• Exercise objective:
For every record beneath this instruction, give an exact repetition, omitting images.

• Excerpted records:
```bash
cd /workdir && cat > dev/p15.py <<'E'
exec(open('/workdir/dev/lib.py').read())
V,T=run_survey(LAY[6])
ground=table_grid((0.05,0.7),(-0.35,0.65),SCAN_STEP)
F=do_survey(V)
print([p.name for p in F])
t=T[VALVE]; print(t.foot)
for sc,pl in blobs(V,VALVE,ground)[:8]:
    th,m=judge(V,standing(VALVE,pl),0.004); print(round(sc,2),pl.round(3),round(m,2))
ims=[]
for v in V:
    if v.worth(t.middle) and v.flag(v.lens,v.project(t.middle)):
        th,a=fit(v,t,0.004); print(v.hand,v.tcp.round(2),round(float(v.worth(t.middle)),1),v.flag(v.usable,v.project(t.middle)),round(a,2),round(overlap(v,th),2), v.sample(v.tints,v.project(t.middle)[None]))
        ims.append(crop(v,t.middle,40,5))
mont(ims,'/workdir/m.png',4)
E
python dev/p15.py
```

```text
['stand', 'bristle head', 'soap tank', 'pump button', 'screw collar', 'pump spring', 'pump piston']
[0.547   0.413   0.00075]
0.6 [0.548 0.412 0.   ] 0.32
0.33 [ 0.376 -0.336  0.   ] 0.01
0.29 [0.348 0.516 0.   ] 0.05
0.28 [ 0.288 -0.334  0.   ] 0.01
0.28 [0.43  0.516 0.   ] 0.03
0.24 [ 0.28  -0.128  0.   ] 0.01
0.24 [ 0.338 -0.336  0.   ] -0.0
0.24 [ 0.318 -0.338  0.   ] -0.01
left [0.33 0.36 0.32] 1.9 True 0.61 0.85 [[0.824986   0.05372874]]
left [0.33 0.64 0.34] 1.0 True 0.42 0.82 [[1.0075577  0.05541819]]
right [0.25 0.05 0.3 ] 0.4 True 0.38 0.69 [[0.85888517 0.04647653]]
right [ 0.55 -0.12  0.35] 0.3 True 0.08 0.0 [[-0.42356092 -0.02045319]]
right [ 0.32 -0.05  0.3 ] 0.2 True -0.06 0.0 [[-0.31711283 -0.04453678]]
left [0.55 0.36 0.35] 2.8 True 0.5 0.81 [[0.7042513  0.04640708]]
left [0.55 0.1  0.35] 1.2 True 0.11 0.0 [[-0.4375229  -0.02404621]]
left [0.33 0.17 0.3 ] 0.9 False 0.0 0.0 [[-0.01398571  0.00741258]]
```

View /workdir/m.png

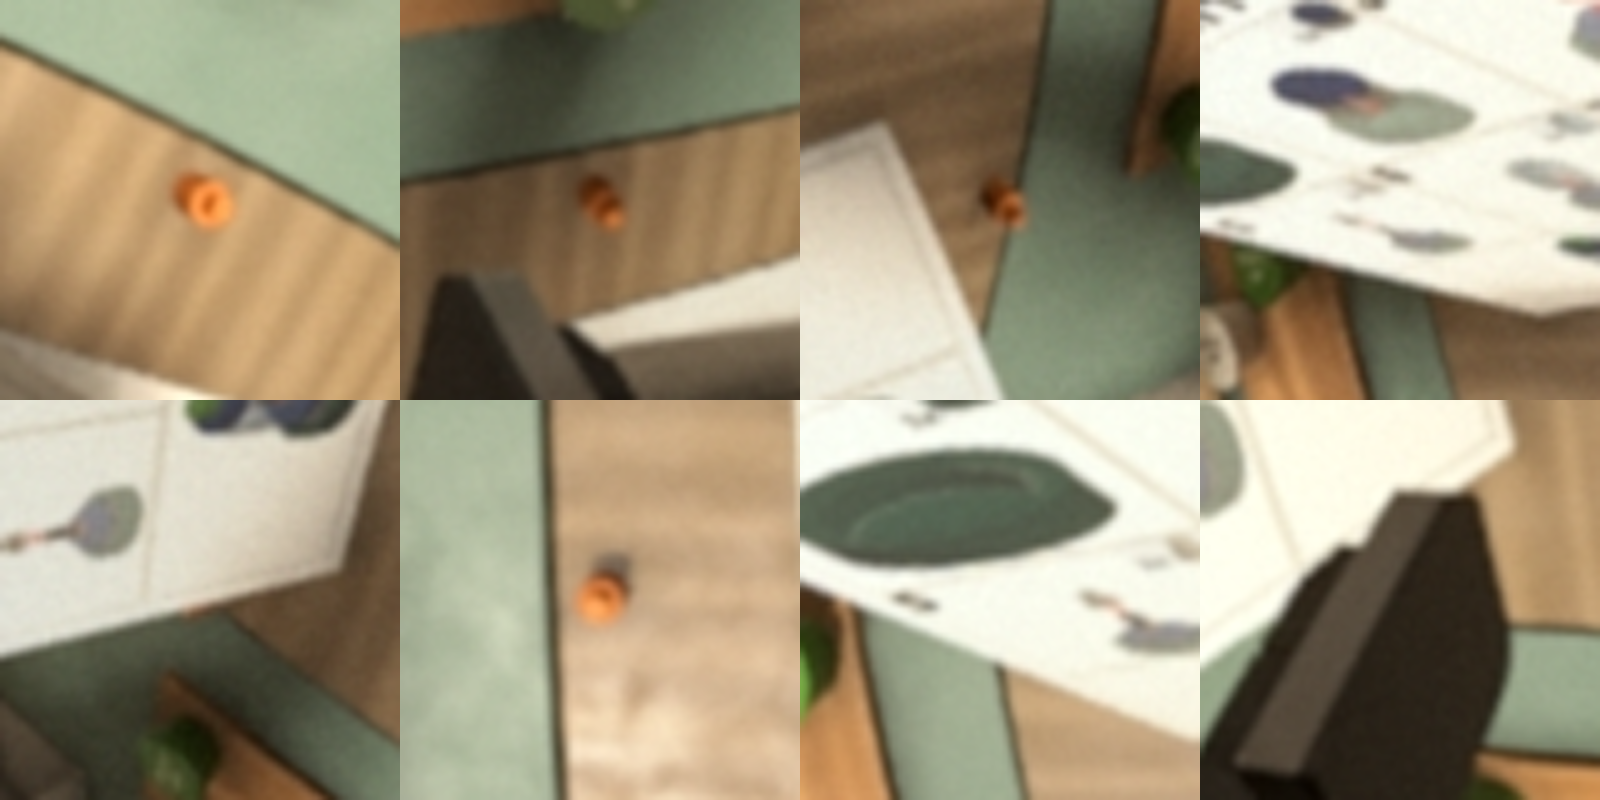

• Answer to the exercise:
```bash
cd /workdir && cat > dev/p15.py <<'E'
exec(open('/workdir/dev/lib.py').read())
V,T=run_survey(LAY[6])
ground=table_grid((0.05,0.7),(-0.35,0.65),SCAN_STEP)
F=do_survey(V)
print([p.name for p in F])
t=T[VALVE]; print(t.foot)
for sc,pl in blobs(V,VALVE,ground)[:8]:
    th,m=judge(V,standing(VALVE,pl),0.004); print(round(sc,2),pl.round(3),round(m,2))
ims=[]
for v in V:
    if v.worth(t.middle) and v.flag(v.lens,v.project(t.middle)):
        th,a=fit(v,t,0.004); print(v.hand,v.tcp.round(2),round(float(v.worth(t.middle)),1),v.flag(v.usable,v.project(t.middle)),round(a,2),round(overlap(v,th),2), v.sample(v.tints,v.project(t.middle)[None]))
        ims.append(crop(v,t.middle,40,5))
mont(ims,'/workdir/m.png',4)
E
python dev/p15.py
```

```text
['stand', 'bristle head', 'soap tank', 'pump button', 'screw collar', 'pump spring', 'pump piston']
[0.547   0.413   0.00075]
0.6 [0.548 0.412 0.   ] 0.32
0.33 [ 0.376 -0.336  0.   ] 0.01
0.29 [0.348 0.516 0.   ] 0.05
0.28 [ 0.288 -0.334  0.   ] 0.01
0.28 [0.43  0.516 0.   ] 0.03
0.24 [ 0.28  -0.128  0.   ] 0.01
0.24 [ 0.338 -0.336  0.   ] -0.0
0.24 [ 0.318 -0.338  0.   ] -0.01
left [0.33 0.36 0.32] 1.9 True 0.61 0.85 [[0.824986   0.05372874]]
left [0.33 0.64 0.34] 1.0 True 0.42 0.82 [[1.0075577  0.05541819]]
right [0.25 0.05 0.3 ] 0.4 True 0.38 0.69 [[0.85888517 0.04647653]]
right [ 0.55 -0.12  0.35] 0.3 True 0.08 0.0 [[-0.42356092 -0.02045319]]
right [ 0.32 -0.05  0.3 ] 0.2 True -0.06 0.0 [[-0.31711283 -0.04453678]]
left [0.55 0.36 0.35] 2.8 True 0.5 0.81 [[0.7042513  0.04640708]]
left [0.55 0.1  0.35] 1.2 True 0.11 0.0 [[-0.4375229  -0.02404621]]
left [0.33 0.17 0.3 ] 0.9 False 0.0 0.0 [[-0.01398571  0.00741258]]
```

View /workdir/m.png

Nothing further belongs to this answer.